The influenza virions are pleomorphic but the most prevalent shape is spherical. The diameters of the virions range from 80 to 170 nm [1]. Particles are covered with lipid membrane which is comprised from the host cell membrane. It includes proteins — hemagglutinin (HA) and neuraminidase (NA). To date, 16 HA (H1-H16) and 9 NA (N1-N9) subtypes have been identified. These proteins facilitate binding of the virus to host cell receptors, subsequent endosomal fusion and viral release from the cells [2]. The membrane also contains M2-protein channels which play a critical role in the early phase of infection leading to the uncoating and release of viral RNP [3].

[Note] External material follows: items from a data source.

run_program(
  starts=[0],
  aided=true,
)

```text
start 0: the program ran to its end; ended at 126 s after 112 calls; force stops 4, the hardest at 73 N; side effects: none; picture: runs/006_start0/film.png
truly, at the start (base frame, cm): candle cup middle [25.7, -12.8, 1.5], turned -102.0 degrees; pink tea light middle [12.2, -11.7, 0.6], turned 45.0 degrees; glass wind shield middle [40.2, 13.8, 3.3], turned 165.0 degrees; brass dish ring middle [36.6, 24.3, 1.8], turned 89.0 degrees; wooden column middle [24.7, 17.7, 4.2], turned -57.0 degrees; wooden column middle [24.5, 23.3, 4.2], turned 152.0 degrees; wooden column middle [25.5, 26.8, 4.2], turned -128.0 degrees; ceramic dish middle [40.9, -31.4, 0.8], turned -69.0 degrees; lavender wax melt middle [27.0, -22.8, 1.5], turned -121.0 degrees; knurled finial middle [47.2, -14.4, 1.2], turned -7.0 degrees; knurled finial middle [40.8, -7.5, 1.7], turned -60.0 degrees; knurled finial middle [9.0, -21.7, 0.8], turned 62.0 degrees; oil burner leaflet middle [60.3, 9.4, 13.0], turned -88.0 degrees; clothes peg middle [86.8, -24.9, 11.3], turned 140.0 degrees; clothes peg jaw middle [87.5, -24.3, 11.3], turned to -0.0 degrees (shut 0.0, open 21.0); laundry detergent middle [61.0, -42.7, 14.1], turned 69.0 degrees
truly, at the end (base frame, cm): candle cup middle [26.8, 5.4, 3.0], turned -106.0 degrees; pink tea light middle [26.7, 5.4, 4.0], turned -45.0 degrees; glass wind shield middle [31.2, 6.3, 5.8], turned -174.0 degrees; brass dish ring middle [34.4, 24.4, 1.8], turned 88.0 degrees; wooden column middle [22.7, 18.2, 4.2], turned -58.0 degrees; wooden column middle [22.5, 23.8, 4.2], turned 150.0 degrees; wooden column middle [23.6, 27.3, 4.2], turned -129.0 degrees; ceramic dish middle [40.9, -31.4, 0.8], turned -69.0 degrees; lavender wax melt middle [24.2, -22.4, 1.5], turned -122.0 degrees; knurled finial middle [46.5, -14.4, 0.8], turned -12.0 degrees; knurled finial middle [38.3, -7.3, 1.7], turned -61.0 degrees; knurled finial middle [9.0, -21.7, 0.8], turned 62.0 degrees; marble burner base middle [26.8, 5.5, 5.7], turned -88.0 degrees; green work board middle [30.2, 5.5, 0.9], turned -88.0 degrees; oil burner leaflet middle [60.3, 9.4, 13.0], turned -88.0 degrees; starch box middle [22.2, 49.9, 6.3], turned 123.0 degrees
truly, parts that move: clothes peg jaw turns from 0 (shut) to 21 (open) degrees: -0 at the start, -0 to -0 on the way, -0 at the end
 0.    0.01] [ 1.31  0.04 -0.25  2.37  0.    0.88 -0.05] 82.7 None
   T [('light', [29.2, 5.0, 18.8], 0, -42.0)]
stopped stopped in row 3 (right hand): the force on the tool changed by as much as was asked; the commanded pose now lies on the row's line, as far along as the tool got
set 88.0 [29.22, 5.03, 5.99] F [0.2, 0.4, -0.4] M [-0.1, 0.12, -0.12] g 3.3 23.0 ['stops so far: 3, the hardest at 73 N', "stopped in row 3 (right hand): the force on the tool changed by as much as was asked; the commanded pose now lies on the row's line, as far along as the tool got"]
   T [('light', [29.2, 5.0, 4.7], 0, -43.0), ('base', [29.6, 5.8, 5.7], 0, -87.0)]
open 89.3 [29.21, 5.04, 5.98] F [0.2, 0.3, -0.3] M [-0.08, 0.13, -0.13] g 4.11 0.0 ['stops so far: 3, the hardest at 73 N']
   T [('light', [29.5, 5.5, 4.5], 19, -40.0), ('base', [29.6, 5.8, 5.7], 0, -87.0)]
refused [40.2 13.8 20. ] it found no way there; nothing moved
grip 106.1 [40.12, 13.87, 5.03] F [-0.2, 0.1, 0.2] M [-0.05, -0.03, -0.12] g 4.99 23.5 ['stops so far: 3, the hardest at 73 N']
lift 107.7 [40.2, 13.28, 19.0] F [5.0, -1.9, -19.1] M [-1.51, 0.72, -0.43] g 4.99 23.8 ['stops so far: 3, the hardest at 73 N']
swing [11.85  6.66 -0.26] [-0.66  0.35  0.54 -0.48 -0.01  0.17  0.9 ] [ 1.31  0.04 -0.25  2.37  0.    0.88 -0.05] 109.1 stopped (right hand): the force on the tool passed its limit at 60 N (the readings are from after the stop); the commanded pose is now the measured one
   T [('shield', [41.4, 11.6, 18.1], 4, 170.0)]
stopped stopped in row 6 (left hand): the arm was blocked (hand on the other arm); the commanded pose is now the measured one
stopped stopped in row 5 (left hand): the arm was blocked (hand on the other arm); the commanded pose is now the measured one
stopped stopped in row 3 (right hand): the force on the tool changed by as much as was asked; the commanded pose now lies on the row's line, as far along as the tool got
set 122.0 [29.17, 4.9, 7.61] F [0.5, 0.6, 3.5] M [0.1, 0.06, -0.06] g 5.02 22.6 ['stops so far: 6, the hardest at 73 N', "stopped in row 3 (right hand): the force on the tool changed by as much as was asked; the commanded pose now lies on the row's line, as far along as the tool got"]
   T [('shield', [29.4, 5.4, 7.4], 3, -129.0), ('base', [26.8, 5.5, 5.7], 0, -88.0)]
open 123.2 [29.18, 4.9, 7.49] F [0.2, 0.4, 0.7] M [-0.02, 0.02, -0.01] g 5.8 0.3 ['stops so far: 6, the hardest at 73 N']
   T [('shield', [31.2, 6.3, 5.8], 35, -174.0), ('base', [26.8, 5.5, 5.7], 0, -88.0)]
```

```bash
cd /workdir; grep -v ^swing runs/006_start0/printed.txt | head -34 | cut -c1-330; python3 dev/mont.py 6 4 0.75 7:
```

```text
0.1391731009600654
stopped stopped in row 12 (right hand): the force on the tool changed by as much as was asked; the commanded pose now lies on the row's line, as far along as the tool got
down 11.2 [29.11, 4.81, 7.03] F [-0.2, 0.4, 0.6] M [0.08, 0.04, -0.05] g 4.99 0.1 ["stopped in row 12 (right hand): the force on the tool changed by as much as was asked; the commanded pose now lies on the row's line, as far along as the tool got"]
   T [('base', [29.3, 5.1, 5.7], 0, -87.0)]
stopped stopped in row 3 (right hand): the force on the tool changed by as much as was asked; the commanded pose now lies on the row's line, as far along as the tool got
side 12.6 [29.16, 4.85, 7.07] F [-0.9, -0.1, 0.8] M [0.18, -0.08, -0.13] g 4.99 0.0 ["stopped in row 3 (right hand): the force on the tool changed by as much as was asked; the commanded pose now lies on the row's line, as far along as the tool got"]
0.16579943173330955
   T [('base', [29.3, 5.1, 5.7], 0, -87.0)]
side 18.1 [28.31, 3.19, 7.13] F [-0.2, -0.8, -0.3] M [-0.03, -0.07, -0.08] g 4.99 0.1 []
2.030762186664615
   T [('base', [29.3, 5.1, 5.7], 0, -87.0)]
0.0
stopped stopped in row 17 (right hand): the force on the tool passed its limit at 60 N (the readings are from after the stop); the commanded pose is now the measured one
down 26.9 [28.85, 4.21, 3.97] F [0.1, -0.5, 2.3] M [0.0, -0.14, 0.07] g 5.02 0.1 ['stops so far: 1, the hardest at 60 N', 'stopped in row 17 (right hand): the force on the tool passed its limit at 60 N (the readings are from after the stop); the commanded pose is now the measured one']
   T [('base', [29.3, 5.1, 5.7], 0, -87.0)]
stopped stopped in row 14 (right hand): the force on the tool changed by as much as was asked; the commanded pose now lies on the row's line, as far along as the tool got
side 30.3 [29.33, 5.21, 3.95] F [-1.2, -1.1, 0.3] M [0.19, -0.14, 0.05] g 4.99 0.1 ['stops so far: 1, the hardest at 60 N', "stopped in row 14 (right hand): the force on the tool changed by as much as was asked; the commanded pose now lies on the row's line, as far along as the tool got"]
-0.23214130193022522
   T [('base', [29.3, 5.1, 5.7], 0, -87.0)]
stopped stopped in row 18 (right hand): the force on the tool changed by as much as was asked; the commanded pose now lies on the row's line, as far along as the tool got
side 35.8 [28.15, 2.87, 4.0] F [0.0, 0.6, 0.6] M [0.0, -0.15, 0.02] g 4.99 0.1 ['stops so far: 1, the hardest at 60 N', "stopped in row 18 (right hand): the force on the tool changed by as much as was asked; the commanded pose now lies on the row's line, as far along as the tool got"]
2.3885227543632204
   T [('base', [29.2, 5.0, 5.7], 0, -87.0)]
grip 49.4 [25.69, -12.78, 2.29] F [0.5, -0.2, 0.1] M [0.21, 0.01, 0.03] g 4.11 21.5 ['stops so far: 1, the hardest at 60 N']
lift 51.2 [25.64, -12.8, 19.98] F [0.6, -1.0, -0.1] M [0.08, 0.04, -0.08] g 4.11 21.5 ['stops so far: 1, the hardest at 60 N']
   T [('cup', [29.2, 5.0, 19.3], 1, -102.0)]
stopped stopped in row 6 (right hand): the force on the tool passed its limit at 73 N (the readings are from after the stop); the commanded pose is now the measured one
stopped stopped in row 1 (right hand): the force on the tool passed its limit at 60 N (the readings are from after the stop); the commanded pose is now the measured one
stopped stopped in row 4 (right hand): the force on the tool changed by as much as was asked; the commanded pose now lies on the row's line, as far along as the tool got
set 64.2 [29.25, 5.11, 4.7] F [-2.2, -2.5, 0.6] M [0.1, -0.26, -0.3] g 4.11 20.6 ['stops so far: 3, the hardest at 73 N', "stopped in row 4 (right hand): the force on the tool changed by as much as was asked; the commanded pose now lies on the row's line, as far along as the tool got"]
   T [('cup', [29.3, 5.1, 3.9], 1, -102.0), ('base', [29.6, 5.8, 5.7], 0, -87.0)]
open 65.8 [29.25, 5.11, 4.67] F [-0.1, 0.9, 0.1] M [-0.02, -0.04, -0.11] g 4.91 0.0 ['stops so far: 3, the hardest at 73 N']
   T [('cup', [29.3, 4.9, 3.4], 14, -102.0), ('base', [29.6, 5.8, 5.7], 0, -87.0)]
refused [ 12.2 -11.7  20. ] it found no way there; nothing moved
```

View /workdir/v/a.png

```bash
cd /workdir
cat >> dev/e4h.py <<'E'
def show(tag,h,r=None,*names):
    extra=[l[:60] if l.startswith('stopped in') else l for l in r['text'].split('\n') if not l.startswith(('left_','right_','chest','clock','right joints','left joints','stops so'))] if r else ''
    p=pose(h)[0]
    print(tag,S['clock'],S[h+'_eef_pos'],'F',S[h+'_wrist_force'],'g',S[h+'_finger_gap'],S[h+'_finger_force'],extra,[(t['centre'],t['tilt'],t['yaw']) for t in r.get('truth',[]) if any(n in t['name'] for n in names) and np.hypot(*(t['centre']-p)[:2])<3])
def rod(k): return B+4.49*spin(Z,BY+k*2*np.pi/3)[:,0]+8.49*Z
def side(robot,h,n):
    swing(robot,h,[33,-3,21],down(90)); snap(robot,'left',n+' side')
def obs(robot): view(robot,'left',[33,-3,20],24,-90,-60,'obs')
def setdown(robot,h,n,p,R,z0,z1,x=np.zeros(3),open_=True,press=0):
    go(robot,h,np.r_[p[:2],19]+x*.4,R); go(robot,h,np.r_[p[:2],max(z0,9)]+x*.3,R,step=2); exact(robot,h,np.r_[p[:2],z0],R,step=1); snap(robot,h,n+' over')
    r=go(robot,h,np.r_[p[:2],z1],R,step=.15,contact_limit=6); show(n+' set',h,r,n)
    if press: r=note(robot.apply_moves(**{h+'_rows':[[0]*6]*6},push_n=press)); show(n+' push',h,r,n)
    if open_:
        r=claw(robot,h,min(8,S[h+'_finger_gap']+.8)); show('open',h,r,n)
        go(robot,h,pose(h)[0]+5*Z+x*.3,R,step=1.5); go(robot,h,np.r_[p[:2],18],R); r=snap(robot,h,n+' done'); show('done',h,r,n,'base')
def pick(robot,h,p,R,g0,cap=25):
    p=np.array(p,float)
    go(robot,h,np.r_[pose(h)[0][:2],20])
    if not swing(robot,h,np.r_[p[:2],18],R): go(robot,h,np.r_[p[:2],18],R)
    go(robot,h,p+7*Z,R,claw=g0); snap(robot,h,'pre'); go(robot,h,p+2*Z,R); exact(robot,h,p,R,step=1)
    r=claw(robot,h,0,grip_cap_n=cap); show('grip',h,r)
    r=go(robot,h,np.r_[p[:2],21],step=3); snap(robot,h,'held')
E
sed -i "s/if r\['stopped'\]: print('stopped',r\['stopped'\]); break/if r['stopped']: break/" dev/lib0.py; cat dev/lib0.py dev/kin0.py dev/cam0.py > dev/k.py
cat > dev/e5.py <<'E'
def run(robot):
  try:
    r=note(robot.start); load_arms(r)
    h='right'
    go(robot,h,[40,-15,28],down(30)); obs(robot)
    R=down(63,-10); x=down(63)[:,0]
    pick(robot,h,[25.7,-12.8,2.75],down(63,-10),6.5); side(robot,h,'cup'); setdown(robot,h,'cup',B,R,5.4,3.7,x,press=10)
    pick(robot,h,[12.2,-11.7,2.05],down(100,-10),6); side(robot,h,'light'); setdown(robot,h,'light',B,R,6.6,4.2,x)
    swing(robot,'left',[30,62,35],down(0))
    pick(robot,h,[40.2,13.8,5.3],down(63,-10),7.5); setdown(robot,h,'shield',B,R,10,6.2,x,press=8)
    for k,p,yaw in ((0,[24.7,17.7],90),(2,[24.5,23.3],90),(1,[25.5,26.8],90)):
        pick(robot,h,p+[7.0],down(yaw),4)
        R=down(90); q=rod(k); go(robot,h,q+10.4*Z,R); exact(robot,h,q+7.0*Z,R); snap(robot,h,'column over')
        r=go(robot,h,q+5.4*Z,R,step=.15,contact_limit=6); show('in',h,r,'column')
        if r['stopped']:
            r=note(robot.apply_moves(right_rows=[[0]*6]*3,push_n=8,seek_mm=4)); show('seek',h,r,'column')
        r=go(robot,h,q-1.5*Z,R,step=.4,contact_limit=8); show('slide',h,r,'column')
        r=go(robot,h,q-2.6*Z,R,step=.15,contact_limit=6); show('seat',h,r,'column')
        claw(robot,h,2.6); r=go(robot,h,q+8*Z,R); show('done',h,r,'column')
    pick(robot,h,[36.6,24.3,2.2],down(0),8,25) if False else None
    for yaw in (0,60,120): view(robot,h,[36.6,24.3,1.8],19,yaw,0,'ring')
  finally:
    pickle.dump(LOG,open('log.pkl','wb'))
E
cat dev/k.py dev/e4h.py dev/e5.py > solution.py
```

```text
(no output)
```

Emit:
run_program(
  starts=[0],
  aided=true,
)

Most cases of influenza in the United States and Europe in autumn 2009 was caused by a swine virus subtype A/H1N1. This variant of influenza virus is characterized by approximately the same virulence and pathogenicity, as seasonal strains. The seasonal human influenza virus also continues to circulate and cause disease. At the present time it is not completely clear what mutations allowed the swine flu to infect humans. Swine subtype A/H1N1 is resistant to remantadin but sensitive to oseltamivir (Tamiflu) [4].